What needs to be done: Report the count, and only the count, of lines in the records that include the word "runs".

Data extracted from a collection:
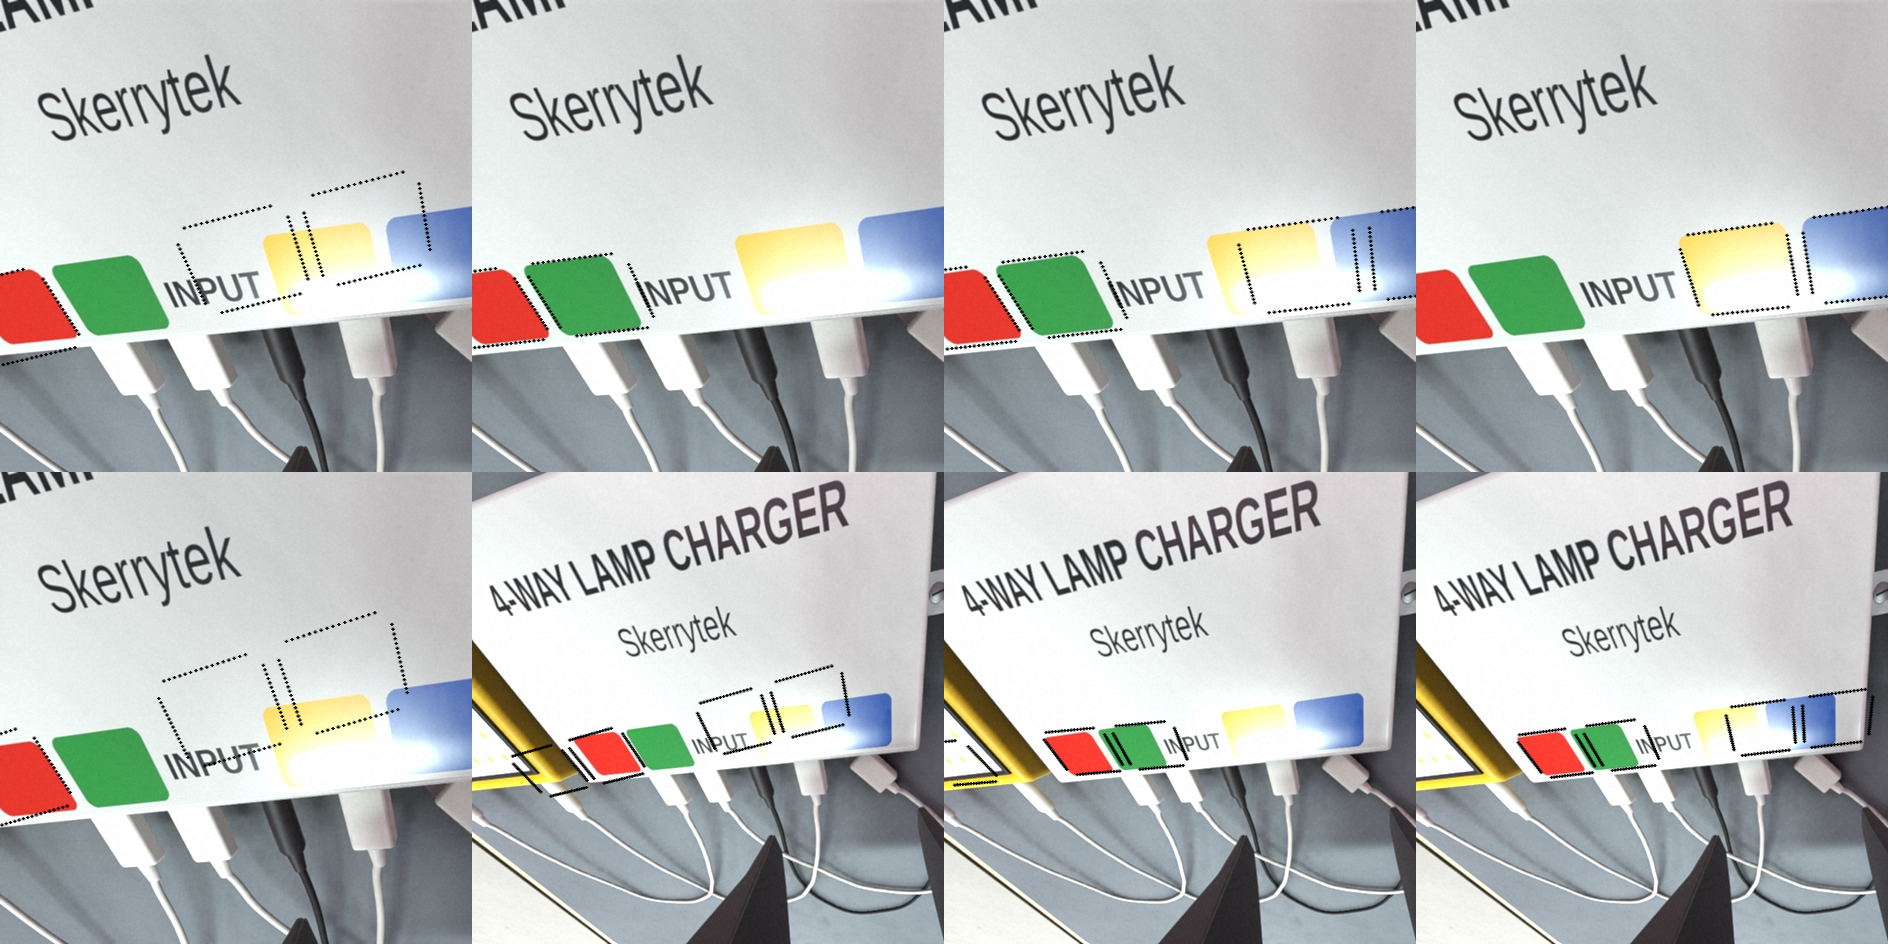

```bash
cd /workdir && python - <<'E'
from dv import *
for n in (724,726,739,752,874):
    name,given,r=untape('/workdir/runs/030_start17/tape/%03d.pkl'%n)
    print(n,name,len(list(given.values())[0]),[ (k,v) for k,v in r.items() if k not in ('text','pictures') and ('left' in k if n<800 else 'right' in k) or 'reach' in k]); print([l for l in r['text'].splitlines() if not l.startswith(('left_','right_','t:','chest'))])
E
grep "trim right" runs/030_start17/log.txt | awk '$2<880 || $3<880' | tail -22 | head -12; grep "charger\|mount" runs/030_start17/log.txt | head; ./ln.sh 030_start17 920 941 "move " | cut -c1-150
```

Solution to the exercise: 2